10 Isotonic Exercises And Their Benefits

Isotonic Exercises

Isotonic means equal tension. Isotonic exercise is a program of exercises to increase muscular strength and power by lifting a constant amount of weight at variable speeds. This exercise doesn’t have joint movement about the joint but develops tension in the muscles to support load. It is usually performed by body builders to build muscles in specific areas of the body. The muscle cells will enlarge and increase the amount of weight they can pull. These exercises are also used to improve bone density. The bone tissues become stronger and denser by performing these exercises. All these benefits make isotonic exercises an important part of any exercise plan.

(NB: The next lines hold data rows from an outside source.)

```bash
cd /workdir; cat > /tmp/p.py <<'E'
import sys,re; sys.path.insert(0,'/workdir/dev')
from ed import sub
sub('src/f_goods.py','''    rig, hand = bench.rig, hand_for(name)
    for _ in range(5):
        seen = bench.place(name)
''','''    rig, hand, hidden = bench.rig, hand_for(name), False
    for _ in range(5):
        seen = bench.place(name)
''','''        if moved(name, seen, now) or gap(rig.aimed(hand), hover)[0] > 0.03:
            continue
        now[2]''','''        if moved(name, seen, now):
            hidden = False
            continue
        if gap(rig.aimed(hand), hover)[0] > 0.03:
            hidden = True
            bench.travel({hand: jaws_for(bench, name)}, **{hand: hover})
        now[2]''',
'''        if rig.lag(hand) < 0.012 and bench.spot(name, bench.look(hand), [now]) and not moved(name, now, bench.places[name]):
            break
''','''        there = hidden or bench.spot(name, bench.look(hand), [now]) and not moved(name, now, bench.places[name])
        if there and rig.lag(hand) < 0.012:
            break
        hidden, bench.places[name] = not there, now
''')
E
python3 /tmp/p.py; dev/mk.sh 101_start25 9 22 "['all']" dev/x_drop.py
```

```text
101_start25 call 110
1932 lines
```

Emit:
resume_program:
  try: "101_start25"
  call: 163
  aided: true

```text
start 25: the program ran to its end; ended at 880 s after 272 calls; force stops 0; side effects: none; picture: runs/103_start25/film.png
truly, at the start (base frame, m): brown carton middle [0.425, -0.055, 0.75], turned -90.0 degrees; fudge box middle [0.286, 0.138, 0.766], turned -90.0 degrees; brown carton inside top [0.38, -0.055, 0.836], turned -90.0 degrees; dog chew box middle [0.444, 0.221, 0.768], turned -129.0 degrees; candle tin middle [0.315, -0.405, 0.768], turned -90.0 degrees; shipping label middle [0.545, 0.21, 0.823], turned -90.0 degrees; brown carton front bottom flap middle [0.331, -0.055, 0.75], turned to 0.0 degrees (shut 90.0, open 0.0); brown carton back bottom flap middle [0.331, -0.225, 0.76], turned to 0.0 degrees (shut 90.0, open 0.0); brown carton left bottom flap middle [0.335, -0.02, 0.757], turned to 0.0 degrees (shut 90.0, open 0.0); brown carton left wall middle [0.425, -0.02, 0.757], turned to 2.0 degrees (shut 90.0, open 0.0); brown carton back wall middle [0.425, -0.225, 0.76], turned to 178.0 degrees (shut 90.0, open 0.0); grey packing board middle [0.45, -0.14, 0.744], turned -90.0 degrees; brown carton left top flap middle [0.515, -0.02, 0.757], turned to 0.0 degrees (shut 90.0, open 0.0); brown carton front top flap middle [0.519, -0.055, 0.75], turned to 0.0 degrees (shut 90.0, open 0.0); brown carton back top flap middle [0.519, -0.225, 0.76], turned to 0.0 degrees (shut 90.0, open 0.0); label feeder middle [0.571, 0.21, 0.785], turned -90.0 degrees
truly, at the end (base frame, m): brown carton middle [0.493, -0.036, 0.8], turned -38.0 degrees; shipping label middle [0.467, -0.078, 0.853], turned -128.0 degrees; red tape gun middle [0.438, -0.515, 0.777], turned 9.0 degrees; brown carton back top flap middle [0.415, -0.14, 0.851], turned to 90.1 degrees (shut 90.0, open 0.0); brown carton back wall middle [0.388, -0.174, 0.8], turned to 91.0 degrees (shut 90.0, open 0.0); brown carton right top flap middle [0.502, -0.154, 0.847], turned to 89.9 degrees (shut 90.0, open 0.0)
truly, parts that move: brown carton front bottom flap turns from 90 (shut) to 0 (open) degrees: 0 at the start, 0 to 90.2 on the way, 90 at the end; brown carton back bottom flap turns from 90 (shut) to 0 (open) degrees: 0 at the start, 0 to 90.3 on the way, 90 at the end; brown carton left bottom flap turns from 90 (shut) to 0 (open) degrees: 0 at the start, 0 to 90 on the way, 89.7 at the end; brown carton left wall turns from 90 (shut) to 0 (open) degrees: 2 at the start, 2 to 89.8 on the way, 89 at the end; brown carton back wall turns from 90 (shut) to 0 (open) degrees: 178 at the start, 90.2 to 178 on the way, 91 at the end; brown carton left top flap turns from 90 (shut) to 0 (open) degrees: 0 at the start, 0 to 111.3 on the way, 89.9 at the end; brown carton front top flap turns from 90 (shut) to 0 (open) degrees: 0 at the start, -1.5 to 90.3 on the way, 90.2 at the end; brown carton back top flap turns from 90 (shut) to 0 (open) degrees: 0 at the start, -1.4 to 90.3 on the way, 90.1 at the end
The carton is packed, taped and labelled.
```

Isotonic Exercises Provide Great Benefits To The Body. Some Of The Isotonic Exercises Are Mentioned Below:

Squats:

Stand straight with your feet hip distance apart and arms down by the side. Lower your back as far as you can by pushing hips back and bending your knees and pushing the body weight into the heels. Raise your arms in the front as you lower down for keeping the balance. It is important to keep a neutral spine.

Benefits:

These give a complete exercise to the body. They help in improving blood circulation, building muscles throughout the body, burn fat and lose weight.

Squats

Planks:

Get into a push up position on the floor and rest your weight on the elbows. Check that your body should be in a straight line and hold it without lifting the spine for as long as you are comfortable in that position. Try and increase the time slowly.

Benefits:

The plank helps developing muscles in the core, shoulders, arms and glutes. It is a great workout for the abs. it also helps in improving the flexibility and reducing the back pain.

Planks

Cycling:

This is used to strengthen the abdominal as well as the calf muscles. It is a fun way of exercising and works best when done regularly.

Benefits:

It improves the muscle strength and cardiovascular fitness. It also helps improve flexibility and is considered as low impact exercise. It also decreases the stress levels and decreases the body fat.

Cycling

Dumbbell Curls:

It is one of the basic and popular exercise one can perform using weights. Stand straight with feet hip distance. Hold a dumbbell by your sides bend your elbow and slowly bring them close to your chest. Breathe in as you lower the dumbbells and breathe out as you lift them up. Make sure you do not arch your back while lifting the dumbbells up. You can also perform this exercise while sitting. Increase the repetitions without causing strain on the joints.

Benefits:

It is considered as one of the best exercises in building muscles of the biceps.

Dumbbell Curls

Lunges:

Keep your body straight and relax your shoulders. Step forward with one leg, lowering your hips till knees are bent at an angle of 90 degree. Make sure your bent knee doesn’t touch the floor. We can find a lot of variations in performing lunges for example you can do bicep curls along with lunges, perform reverse lunges. It is important to do this exercise without any muscle strain.

Benefits:

It helps to shape your lower body, increase muscle tissues, develop core strength, and increase flexibility.

Lunges

Crunches:

It is very important to maintain proper form while performing crunches. Lie on your back with your knees bent and maintain feet hip distance apart. Place your hands behind the head and lift your head, neck and shoulders off the floor. Hold for a moment and slowly get back to the initial position.

Benefits:

These are great for building the abs. they work on the core and help in reducing the belly fat. Increase in the repetitions will help building the muscles quickly. They do not require any equipment and can be performed anywhere.

Crunches

Barbell Curls:

Stand up straight while holding a barbell at shoulder grip width. Curl the weights forward while contracting the biceps as you breathe out. Stay in the contacted position for as long as you can and release the position.

Benefits:

These are pulling exercises that work on your biceps. They can also work on the triceps. This exercise when coupled with other isotonic exercises provide great workout for the whole body.

Barbell Curls

Pushups:

Place your hands firmly the ground under the shoulders. Lift the toes and maintain a firm balance. Tighten your abs and slowly lower your body till the chest grazes the floor. Stay in the position for as long as you can and come back to the initial position.

Benefits:

They help improve your muscle endurance and work great for the upper body and increase the functional strength of the body.

Pushups

Weight Training:

It is a type of strength training that uses different weights and provides stress to the muscles which makes them strong. There are lot of variations in weight training such as they can be performed with free weights, or by using weight machines.

Benefits:

It helps in reducing the fat content in the body. It helps the body to fight against osteoporosis and promotes better health.

Weight Training

Stairs Climbing:

It may sound silly but stair climbing has the potential of burning more calories per minute than jogging. It delivers great benefits such as improves cardiovascular fitness, prevents weight gain, protects us against high blood pressure and improves bone density.